Towards the end of the book, Woon returns to the same theme, repeating that so many girls in Cuba are very beautiful, but it is almost impossible to make their acquaintance; respectable girls, of course. Then there are the other girls you can meet in the cabarets.
It may be as well to warn you here that few of these “beautiful young things’”- and they are both beautiful and young – are Cuban. Most of them are from Panama or Chile or Ecuador.
Besides drinking, there are other pleasures in Cuba, particularly in Havana, among which Carnival, dances, the Basque Pelota, but above all, horse racing and gambling stand out.
Rum, roulette and racing form a fascinating combination. You might think it the most dangerous combination in the world, and Havana, which stretches ‘personal liberty’ to the point of permitting all three to operate in one same spot, a ‘wild town’. But as a matter of fact Havana is not a ‘wild town’. You do not hear guns popping in the streets nor see hilarious gentlemen ‘shooting up’ barrooms. That phase of Havana’s history belongs to the past. Today even the police are polite.
That is, in Havana, as a tourist, you can do many things that are forbidden elsewhere, and without taking too many risks.

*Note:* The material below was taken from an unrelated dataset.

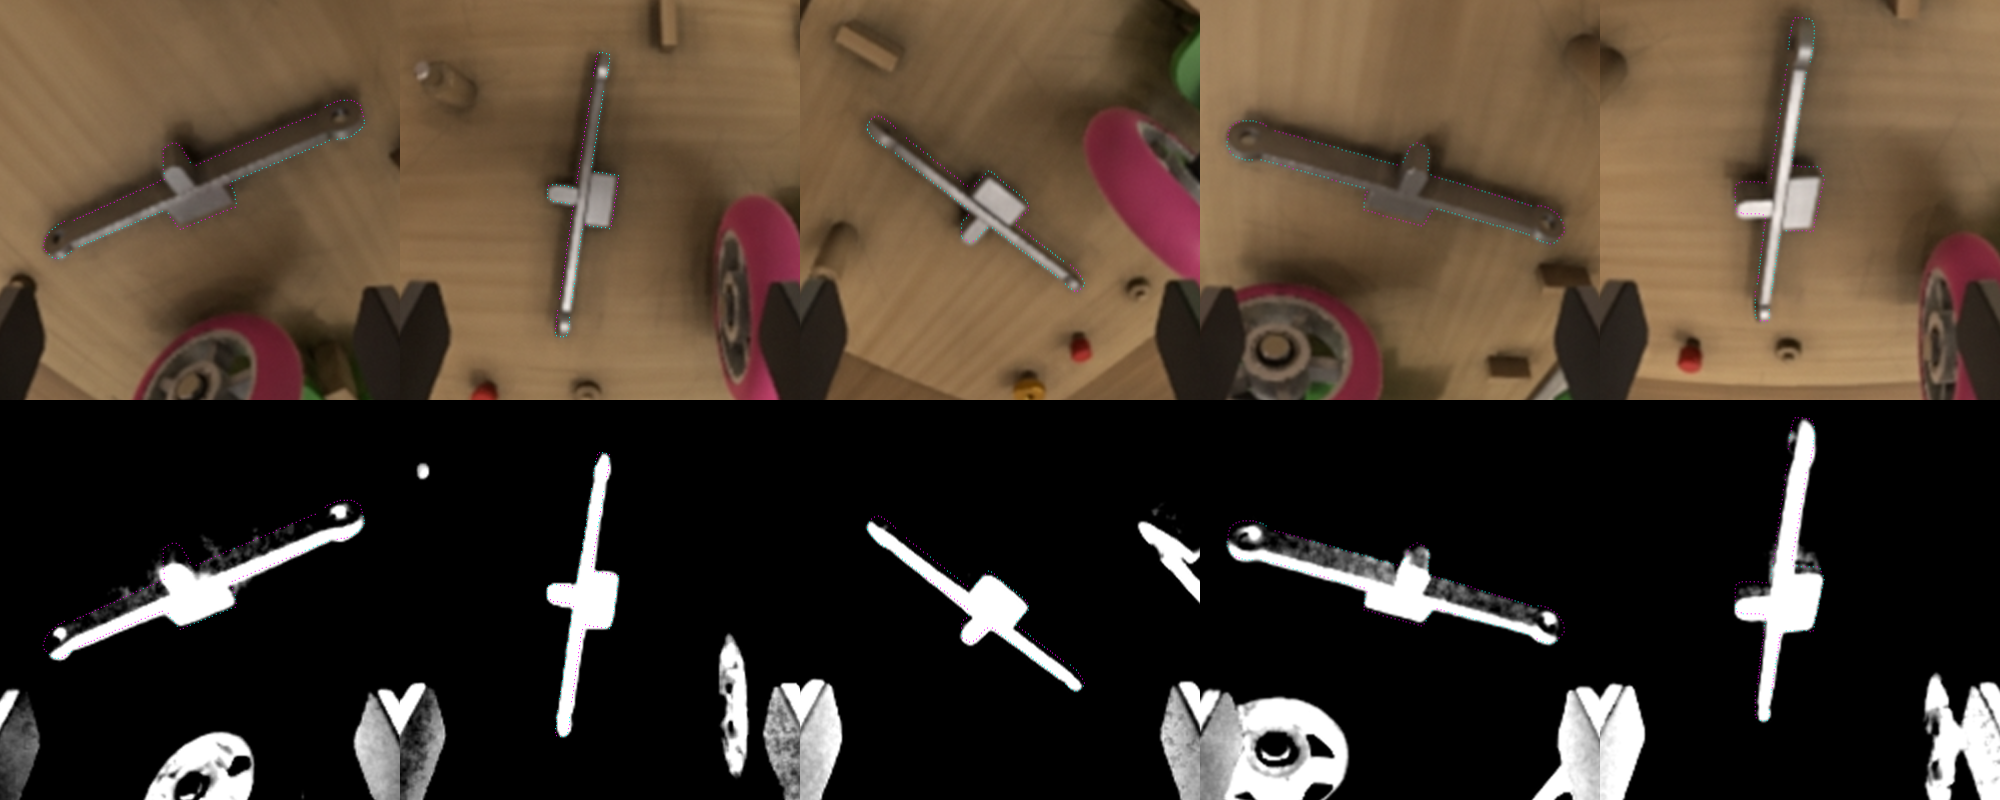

The title of the seventh chapter, on the other hand, is a synthesis of the myth of Cuba: A JUG OF RUM BENEATH A COCONUT TREE, A DINNER DANCE, AND THOU, which, after describing a very pleasant typical day, ends like this:
And after dinner, with its accompaniments of good French or Spanish wines, there are multitudes of things to do. You may, for example, go to bed! Or you may indulge in another game of tennis, under the electric lights. Or you may decide to put on formal dress, invite a beautiful companion in Paris gown, and, at intervals of roulette or baccarat, sit over a quarter of champagne on the Casino terrace, looking into her eyes…
Before being devoured by envy, it is better to change the subject. Here is a reflection of Woon’s on Cuban identity, a subject on which I would like to write something, sooner or later.
It must be realized that the Cuban is a race apart. A Cuban is more a Cuban, if anything, than an American is an American. He has as distinct an individuality as he has a nationality. It may at times be difficult to distinguish between Panamanian, Honduran, Ecuadoran, Costa Rican or Venezuelan, but the Cuban, as the Mexican, stands alone. That is why patriotism to the Cuban is such a precious thing. It is a nationality christened by the blood of thousands to whom ‘Cuba’ meant ‘Mother’. Their blood is Spanish, but Spanish far removed. The blood of Cuba came from the heroic days of Spain. The temperament of the Cuban, then, is gay, amorous, generous and sentimental. … He is most serious when he is speaking of his country; sentimentally, Cuba to the Cuban is mother, wife, mistress and child.
And let’s end on a serious note. Woon acknowledges that Cuba depends too much on sugar and that there is too much corruption, but things are getting better with Machado, according to him a good President.
“Ninety percent of what Cuba eats could be raised in Cuba, but ninety percent of what she eats is imported. The soil surrounding Havana is among the finest in the world; even two crops of potatoes a year are possible; yet most of the vegetables used come out of cans. Cuba even imports tropical fruits, of which she has the largest variety of any country except Mexico.